Грудинин быстро, насколько позволяли силы, переставляя ставшие ватными ноги, пошёл к выходу, чтобы не упасть расставив руки и кончиками пальцев касаясь то одной, то другой стены фургона. На лестнице он столкнулся с огромным краснолицым Ефимовым, который, в кепке набекрень и сделав зверское лицо, уже ухватился обеими красными руками за облезлые поручни возле двери, намереваясь влезть внутрь.
– Что? Вышел? В строй давай! – крикнул он Грудинину, спрыгивая на землю и энергично встряхивая руками, оправляя задравшиеся рукава бушлата. – Пошёл, пошёл!
Пройдя мимо молодого, со свежим розовым лицом и пушком под губой конвойного, державшего тонкой рукой за поводок огромную овчарку, рвавшуюся и скалившуюся на заключённых, Грудинин через жирную грязь подошёл к строю. Арестантов вызывали по двое, и в сопровождении конвойных отводили к столыпинскому вагону, где их встречали другие конвойные и разводили по маленьким купе с двухэтажными койками и клетками вместо дверей.
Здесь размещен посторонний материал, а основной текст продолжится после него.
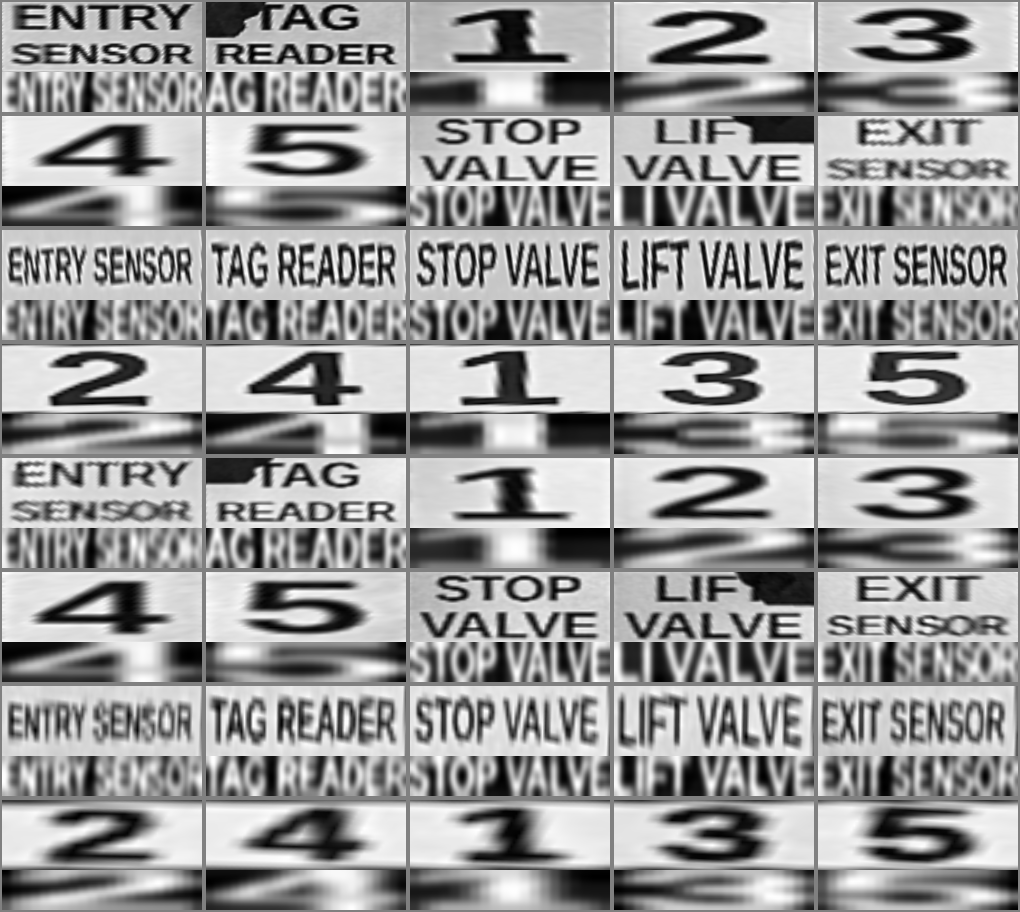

Грудинину достался в пару маленький худой заключённый, в металлических очках, с красными глазами и белобрысый, всем своим видом похожий на белую мышь. Он, шёл, весь наклонившись вперёд, словно обессиленный, с висящими как плети вдоль тела руками, пугливо озираясь по сторонам. Едва конвойный закрыл за ними решётку, он взобрался на верхнюю полку, и сразу заснул. Двое других заключённых, приведённых в купе, усевшись рядом, завели о чём-то тихий разговор, видимо, продолжая беседу, начатую в автозаке. Грудинин лёг на свою койку, чрезвычайно жёсткую и холодную, с одним матрасом, накинутым на металлический каркас, и замер.
…Этот краткий миг, встреча в суде с Леной отчего-то не выходил у него из головы. То ли так сказалось напряжение последнего времени, то ли она задела в его душе какие-то, прежде молчавшие струны – этого он разобрать не мог. Так или иначе, впечатление, ей произведённое, было грандиозно. Буренину, приехавшему в суд с какими-то новыми бумагами от экспертов, он ничего не сказал. Но, слушая, как адвокат объясняет то, что значилось в этих бумагах, какие-то уточнения и дополнения к показаниям одного из свидетелей, который, согласно новым данным экспертизы, не мог видеть из своего окна дорогу в момент происшествия, он продолжал думать об этой встрече. Энергичный и быстрый, несколько визгливый, как у всех толстяков голос Буренина, обычно успокаивающий Грудинина, теперь раздражал его, и он, сославшись на головную боль, отправился домой.